There is no indication that Samsung plans to abandon the thermocompression non-conductive film (TC-NCF) system, which has been considered inferior to SK Hynix's mass reflow-molded underfill (MR-MUF) technology in terms of yield, productivity, and heat dissipation performance. Samsung has consistently adhered to TC-NCF technology.
Chinese Pursuit Poses a Burden for All Big 3
The reason Vice Chairman Jeon Young-hyun of Samsung Electronics has gone 'all-in' on 1c DRAM and HBM4, even resorting to personnel reallocation, is based on the realistic goal of catching up with SK Hynix, the leader in HBM within the memory sector.
Recently, news of Chinese CXMT's mass production of high-value-added products (DDR5) has spread, fueling a sense of crisis in the industry that "falling behind in memory means the end." This concern applies to all Big 3 companies and is no exception for HBM. Increasing big tech orders in the ASIC (application-specific integrated circuit) domain, such as HBM, is the best card to outrun Chinese memory competition for a considerable period.
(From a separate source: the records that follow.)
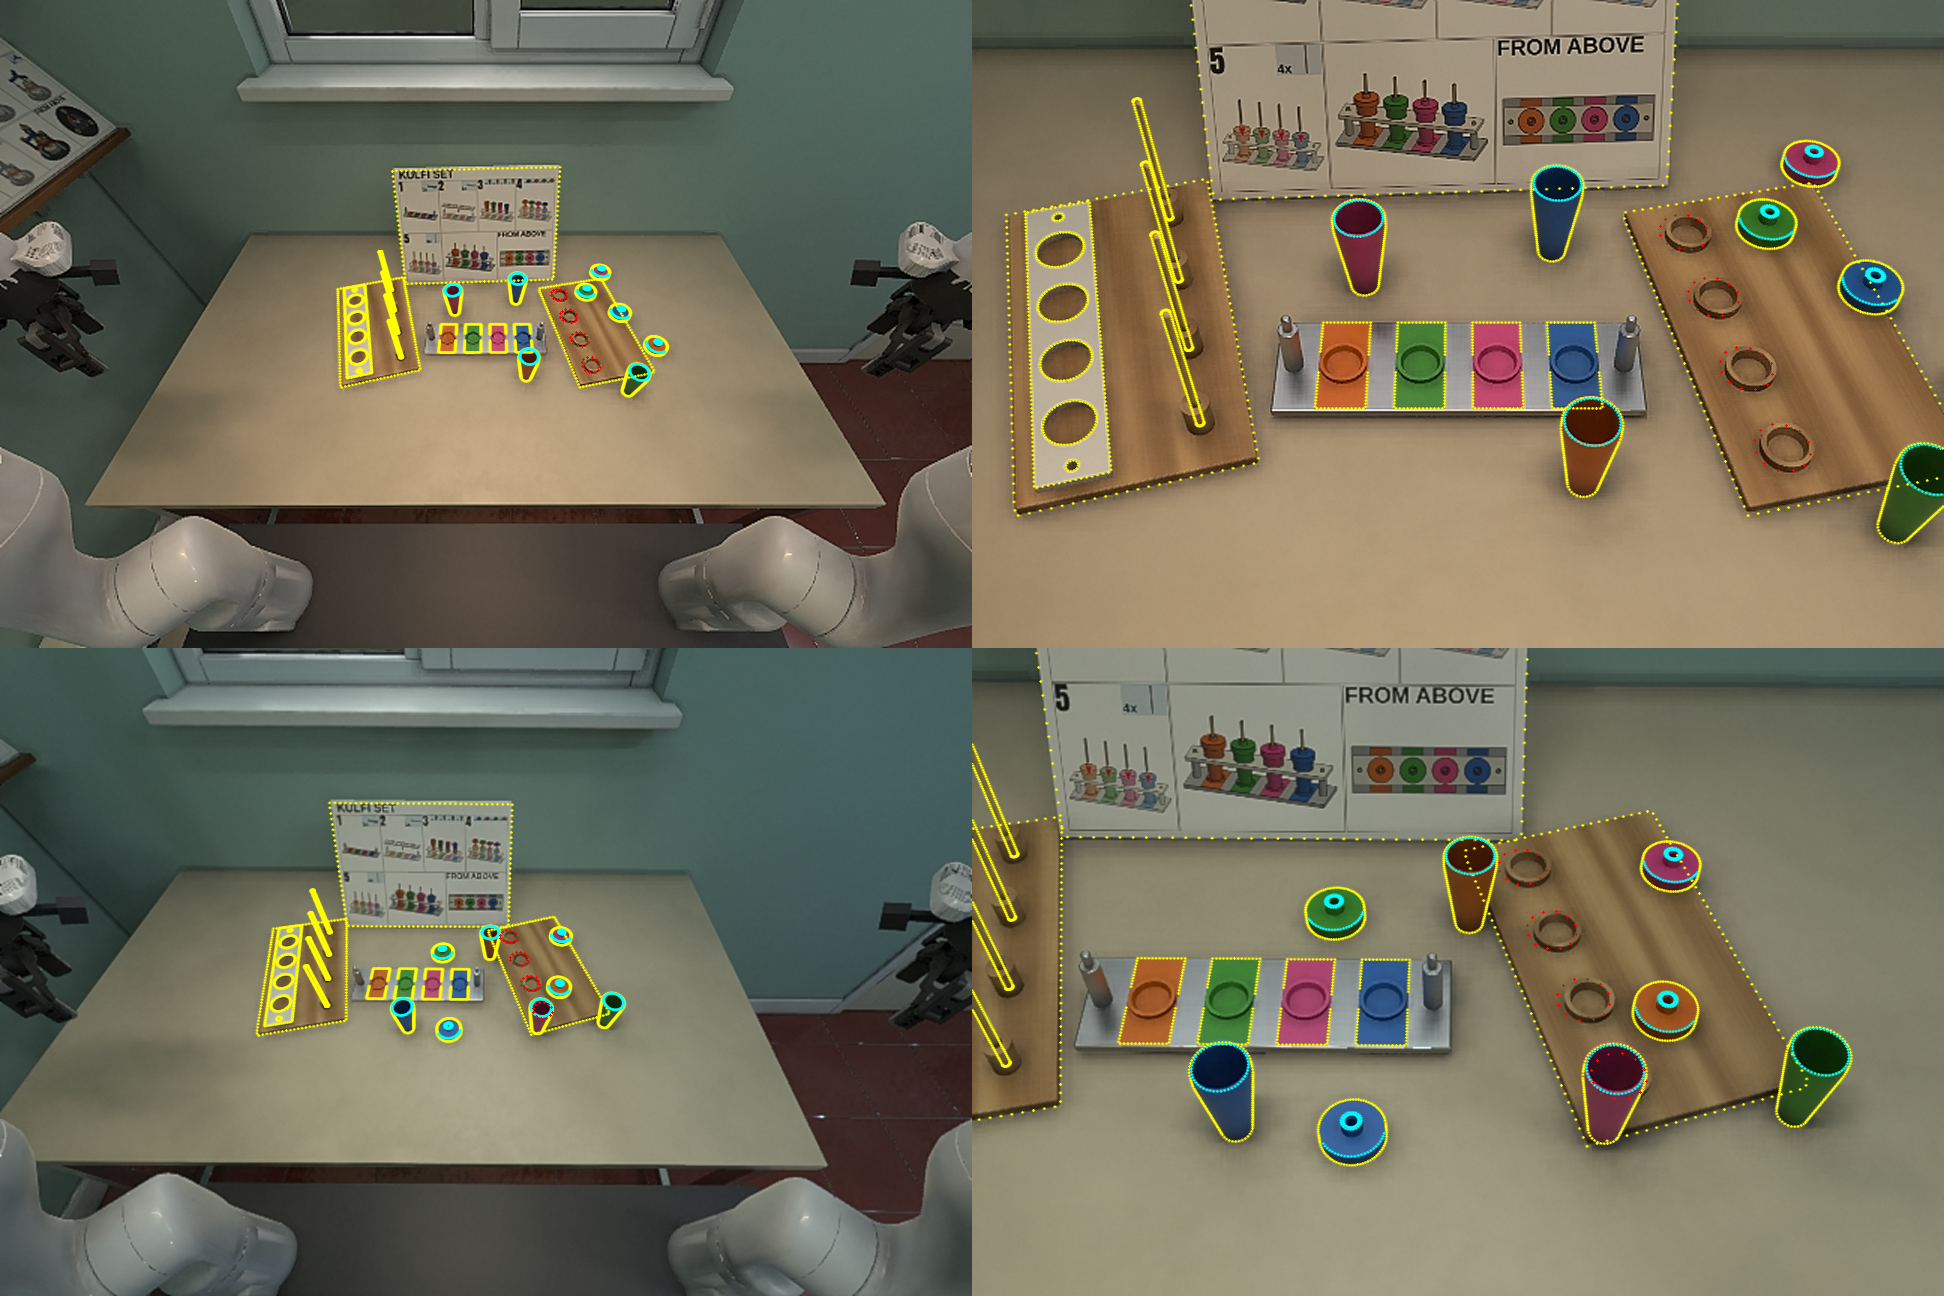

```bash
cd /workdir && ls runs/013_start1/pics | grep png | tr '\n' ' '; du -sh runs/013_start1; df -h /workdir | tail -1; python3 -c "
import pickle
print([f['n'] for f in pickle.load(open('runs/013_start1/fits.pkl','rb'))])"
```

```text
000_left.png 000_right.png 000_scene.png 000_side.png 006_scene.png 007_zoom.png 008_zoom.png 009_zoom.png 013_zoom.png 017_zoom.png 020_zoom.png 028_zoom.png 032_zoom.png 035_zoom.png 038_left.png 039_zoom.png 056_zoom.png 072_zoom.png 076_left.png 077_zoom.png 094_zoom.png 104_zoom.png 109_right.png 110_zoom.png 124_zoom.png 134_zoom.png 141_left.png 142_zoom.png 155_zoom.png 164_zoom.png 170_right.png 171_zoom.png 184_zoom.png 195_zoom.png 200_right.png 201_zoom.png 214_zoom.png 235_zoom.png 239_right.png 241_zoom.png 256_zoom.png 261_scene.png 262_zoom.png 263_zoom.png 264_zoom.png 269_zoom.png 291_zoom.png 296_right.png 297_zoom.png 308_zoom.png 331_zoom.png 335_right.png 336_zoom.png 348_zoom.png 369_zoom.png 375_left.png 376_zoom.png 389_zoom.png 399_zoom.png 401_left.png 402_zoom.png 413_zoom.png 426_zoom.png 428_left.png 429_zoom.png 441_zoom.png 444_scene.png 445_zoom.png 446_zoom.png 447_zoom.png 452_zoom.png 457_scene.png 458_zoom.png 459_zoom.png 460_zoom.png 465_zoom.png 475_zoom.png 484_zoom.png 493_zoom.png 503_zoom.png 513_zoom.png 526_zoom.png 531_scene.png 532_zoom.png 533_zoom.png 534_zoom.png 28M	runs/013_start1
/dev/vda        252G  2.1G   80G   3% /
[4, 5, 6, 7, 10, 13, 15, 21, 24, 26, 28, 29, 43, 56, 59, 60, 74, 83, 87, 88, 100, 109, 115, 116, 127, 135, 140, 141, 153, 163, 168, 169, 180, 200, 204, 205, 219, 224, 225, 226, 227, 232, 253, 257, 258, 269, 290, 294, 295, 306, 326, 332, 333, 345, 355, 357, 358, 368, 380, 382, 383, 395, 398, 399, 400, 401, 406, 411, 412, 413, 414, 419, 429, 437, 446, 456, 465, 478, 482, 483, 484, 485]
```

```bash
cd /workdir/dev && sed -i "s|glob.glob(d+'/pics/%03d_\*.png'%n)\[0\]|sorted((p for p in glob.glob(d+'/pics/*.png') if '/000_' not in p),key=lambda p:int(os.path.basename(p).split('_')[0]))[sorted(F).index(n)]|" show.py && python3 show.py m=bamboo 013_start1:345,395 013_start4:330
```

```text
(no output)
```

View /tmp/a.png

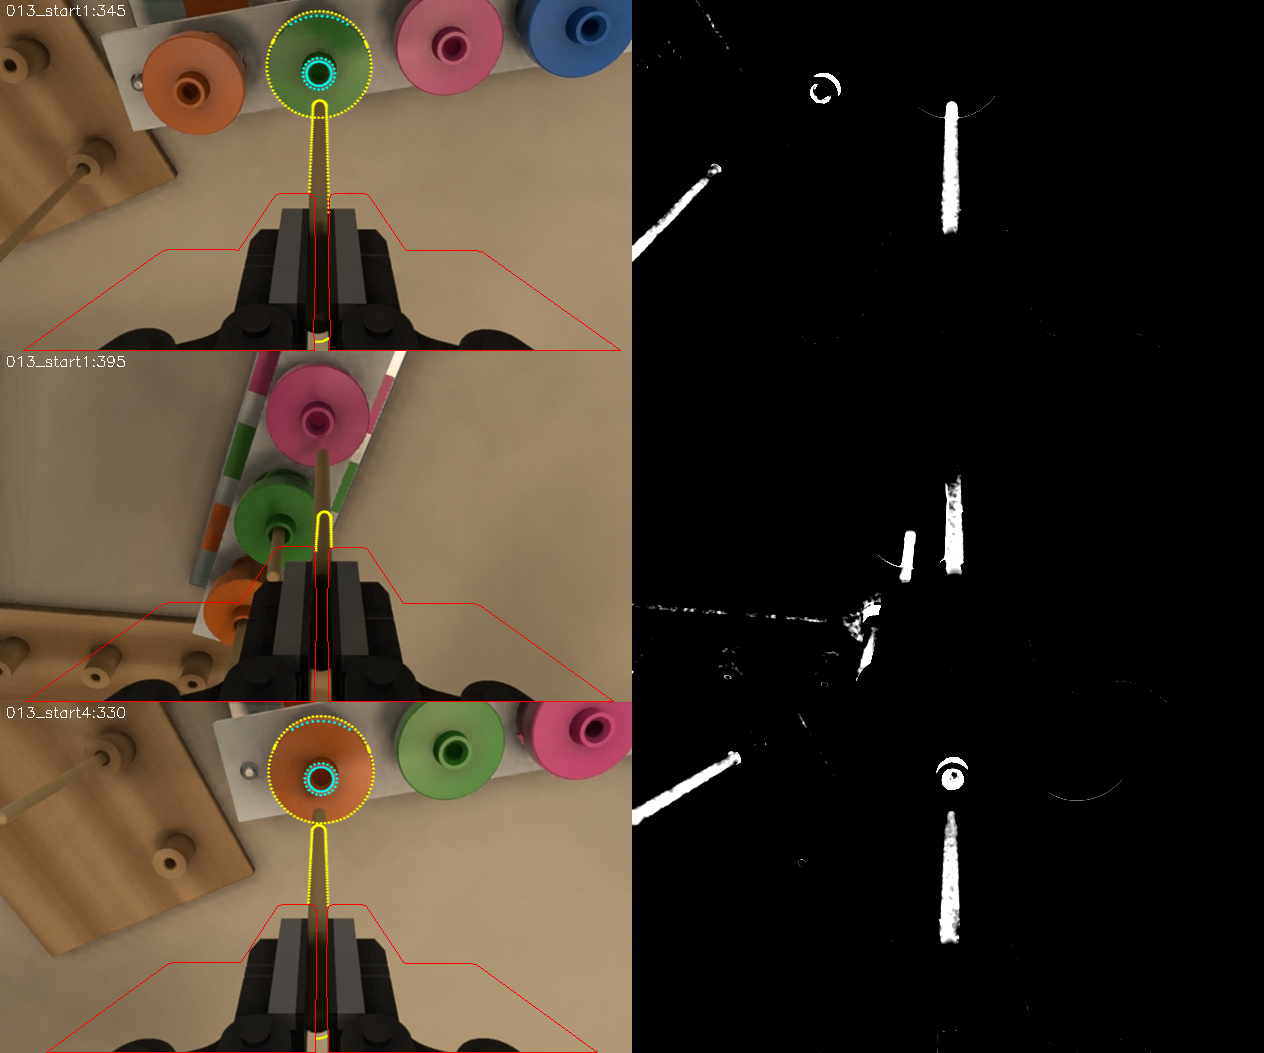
In particular, Samsung is advised to maximize its delivery performance related to smartphones like the Galaxy S25 before the 1c DRAM HBM4 market blooms at the end of the year. Park Yoo-ak, a researcher at Kiwoom Securities, said, "Through profitability improvements in the set business division (MX division) following the Galaxy S25 launch and expanded HBM sales to ASIC customers leading to growth in the DRAM segment's performance, Samsung Electronics is expected to achieve a turnaround in results in the first quarter."